Temperature-triggered Protein Adsorption and Desorption on Temperature-responsive PNIPAAm-grafted-silica: Molecular Dynamics Simulation and Experimental Validation

Abstract

Poly(N-isopropylacrylamide) (PNIPAAm) grafted onto silica, which may be used for reverse phase chromatography (RPC), was simulated and synthesized for protein separation with temperature-triggered adsorption and desorption. Molecular dynamics simulation at an all-atom level was performed to illustrate the adsorption/desorption behavior of cytochrome c, the model protein, on PNIPAAm-grafted-silica, a temperature responsive adsorbent. At a temperature above the lower critical solution temperature (LCST), the PNIPAAm chains aggregate on the silica surface, forming a hydrophobic surface that is favorable for the hydrophobic adsorption of cytochrome c, which has a high exposure of hydrophobic patches. At temperatures below the LCST, the PNIPAAm chains stretch, forming hydrophilic surface due to hydrogen bonding between PNIPAAm and surrounding water. Desorption of cytochrome c on the PNIPAAm-grafted-silica surface occurs as a result of competition with water, which forms hydrogen bonds with the protein. The conformational transitions of both cytochrome c and PNIPAAm are monitored, providing molecular insight into this temperature-responsive RPC technique.

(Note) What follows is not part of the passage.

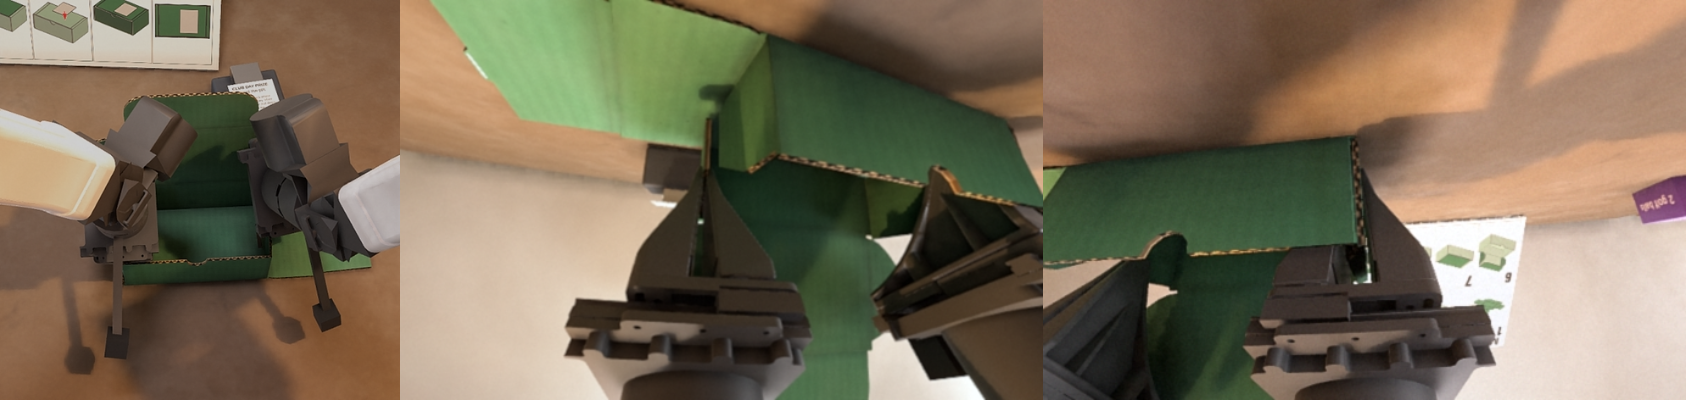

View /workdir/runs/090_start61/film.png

PNIPAAm-grafted-silica beads were synthesized and used for the adsorption and desorption of cytochrome c at approximately 313 K and 290 K, respectively. The experimental results validate the molecular dynamics simulation. In comparison to conventional RPC, using temperature as a driving force for RPC reduces the risk of protein denaturation caused by exposure to chaotropic solvents. Moreover, it simplifies the separation process by avoiding the buffer exchange operations between the steps.